Der Filmtitel lässt sich auch als Warnung verstehen: Wer den künstlerischen Weg Bob Dylans nicht in- und auswendig kennt, wird sich in dieser Phantasmagorie nur schwer zurechtfinden. „I’m Not There“ steckt voller Anspielungen für Eingeweihte, die sich nahtlos in die wissenschaftlich betriebene Dylanologie der letzten Jahre einfügen. Ganz im Gegensatz zu dieser subtilen Webkunst steht freilich Todd Haynes’ schreiende Plakatierung seiner filmischen Botschaft: „Ich bin ein Anderer“, sagt der sechste Dylan und schlägt den Bogen zum poète maudit Arthur Rimbaud. Im Grunde haben auch die übrigen Stellvertreter eine genau definierte Funktion: Da sind der junge Dylan, der klassische Protestsänger, der Ausreißer, der private Ehemann und der müde Held, der sich von der großen Musikbühne zurückzieht. Die biografische Ordnung seines Films hat Haynes mit avantgardistischer Entschiedenheit in den Häcksler gesteckt und die Puzzleteile anschließend schön schräg wieder zusammengesetzt.
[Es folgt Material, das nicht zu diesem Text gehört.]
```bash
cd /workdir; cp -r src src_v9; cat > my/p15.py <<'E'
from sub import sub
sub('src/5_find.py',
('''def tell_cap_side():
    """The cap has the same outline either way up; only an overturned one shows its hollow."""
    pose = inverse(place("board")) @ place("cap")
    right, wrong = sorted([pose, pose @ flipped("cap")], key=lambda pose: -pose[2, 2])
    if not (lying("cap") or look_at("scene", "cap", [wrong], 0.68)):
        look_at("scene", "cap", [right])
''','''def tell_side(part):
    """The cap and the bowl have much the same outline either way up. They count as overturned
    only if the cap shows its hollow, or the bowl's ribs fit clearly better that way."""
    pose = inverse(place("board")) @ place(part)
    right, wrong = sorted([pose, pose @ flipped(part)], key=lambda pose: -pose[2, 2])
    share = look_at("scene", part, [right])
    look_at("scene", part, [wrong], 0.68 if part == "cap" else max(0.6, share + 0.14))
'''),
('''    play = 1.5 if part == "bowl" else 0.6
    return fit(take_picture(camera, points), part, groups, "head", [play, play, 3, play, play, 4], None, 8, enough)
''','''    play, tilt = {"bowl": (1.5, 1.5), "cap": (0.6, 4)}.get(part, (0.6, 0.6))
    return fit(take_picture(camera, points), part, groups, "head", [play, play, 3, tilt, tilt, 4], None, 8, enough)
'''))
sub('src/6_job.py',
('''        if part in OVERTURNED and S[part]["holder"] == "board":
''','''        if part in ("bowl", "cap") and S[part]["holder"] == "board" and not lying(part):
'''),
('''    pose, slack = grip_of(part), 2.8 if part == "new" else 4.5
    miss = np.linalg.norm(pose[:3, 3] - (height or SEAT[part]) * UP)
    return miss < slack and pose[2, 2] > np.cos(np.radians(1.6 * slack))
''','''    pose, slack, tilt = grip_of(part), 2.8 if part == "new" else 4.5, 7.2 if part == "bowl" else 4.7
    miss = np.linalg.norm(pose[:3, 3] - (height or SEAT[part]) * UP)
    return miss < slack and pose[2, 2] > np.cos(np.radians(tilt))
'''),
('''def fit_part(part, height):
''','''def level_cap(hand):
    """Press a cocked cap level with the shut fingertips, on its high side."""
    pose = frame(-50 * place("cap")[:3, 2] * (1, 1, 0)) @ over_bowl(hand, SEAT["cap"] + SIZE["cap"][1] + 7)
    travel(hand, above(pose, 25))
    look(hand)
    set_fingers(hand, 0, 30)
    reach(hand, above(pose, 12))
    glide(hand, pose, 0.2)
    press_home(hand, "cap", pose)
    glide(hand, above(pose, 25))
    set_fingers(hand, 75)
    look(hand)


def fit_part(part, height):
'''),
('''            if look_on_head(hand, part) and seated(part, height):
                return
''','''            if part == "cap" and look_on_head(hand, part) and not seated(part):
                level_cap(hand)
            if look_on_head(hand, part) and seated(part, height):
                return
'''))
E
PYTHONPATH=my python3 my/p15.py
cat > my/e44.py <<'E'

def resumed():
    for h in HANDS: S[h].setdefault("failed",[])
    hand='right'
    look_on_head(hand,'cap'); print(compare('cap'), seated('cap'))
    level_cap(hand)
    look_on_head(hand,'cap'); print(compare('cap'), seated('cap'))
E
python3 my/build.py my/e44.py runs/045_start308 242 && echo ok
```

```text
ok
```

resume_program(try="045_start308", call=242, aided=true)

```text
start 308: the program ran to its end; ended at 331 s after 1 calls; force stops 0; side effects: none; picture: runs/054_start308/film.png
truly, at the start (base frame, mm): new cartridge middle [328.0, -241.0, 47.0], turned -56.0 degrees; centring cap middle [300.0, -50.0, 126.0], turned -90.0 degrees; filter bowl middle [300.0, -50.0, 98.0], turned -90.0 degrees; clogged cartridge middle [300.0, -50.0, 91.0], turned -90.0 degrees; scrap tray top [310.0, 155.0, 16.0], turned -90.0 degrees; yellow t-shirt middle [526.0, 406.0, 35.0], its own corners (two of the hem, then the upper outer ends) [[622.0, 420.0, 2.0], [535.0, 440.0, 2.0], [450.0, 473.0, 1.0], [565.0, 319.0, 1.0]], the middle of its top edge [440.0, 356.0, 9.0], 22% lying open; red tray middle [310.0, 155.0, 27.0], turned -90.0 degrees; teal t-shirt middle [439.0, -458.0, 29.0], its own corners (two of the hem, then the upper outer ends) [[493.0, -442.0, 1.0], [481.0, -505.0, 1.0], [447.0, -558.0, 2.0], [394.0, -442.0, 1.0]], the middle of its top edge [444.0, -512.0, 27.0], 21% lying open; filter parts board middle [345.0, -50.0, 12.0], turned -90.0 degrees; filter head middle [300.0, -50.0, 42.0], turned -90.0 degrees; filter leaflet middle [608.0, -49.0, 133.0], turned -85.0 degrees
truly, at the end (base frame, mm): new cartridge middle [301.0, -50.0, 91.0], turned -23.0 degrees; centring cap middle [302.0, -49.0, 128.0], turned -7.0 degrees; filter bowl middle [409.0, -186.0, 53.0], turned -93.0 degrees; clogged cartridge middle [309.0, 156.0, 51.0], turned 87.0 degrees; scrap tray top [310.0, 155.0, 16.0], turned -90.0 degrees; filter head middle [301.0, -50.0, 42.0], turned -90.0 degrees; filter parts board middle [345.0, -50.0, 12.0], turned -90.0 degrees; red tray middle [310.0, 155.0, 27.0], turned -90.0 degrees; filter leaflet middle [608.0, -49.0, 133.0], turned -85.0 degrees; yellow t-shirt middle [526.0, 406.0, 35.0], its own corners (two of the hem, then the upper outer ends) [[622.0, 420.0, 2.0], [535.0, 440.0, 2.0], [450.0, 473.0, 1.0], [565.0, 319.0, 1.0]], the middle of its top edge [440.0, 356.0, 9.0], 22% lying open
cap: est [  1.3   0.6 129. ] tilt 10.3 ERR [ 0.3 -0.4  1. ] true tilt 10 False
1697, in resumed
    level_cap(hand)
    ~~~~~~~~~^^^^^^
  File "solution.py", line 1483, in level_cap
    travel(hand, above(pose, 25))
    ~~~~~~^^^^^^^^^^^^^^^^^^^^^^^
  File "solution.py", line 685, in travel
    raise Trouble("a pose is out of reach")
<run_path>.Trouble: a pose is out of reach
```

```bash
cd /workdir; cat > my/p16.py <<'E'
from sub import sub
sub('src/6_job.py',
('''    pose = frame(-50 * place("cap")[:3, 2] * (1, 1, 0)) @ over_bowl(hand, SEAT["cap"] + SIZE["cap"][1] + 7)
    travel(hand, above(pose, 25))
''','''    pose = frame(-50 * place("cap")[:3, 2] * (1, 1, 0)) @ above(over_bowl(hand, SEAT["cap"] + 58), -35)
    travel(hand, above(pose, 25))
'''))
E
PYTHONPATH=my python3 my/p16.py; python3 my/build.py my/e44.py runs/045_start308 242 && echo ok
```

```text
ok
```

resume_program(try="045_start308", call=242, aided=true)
Beim ersten Sehen kann man deshalb durchaus den Eindruck gewinnen, es mit einem leblosen Konzeptfilm zu tun zu haben, doch setzen sich mit der Zeit immer mehr einzelne Szenen im Gedächtnis fest: Julianne Moores Auftritt als fiktive Joan Baez etwa, die eine inszenierte Dokumentation über Jack Rollins erhellt, oder Charlotte Gainsbourg, die als alleingelassene Ehefrau beinahe das Ende des Vietnam-Kriegs im Fernsehen verpasst. Überhaupt ist das Schauspieler-Ensemble die beste Maskerade, die man sich in diesem Fall nur wünschen kann – das Pirandello-Sextett sticht sogar den mit Cover-Versionen gespickten Soundtrack aus. Cate Blanchett stürzt sich mit wildem Haar in eine formidable Dylan-Travestie, während die männlichen Darsteller ohnehin vom mürrischen Schlag sind und es sich leisten können, ihren Text mehr oder weniger nur aufzusagen. So erscheint das Kino als vertracktes Versteckspiel – eine Vorstellung, die auch dem Weltflüchtling und Gelegenheits-Schauspieler Bob Dylan gut gefallen könnte.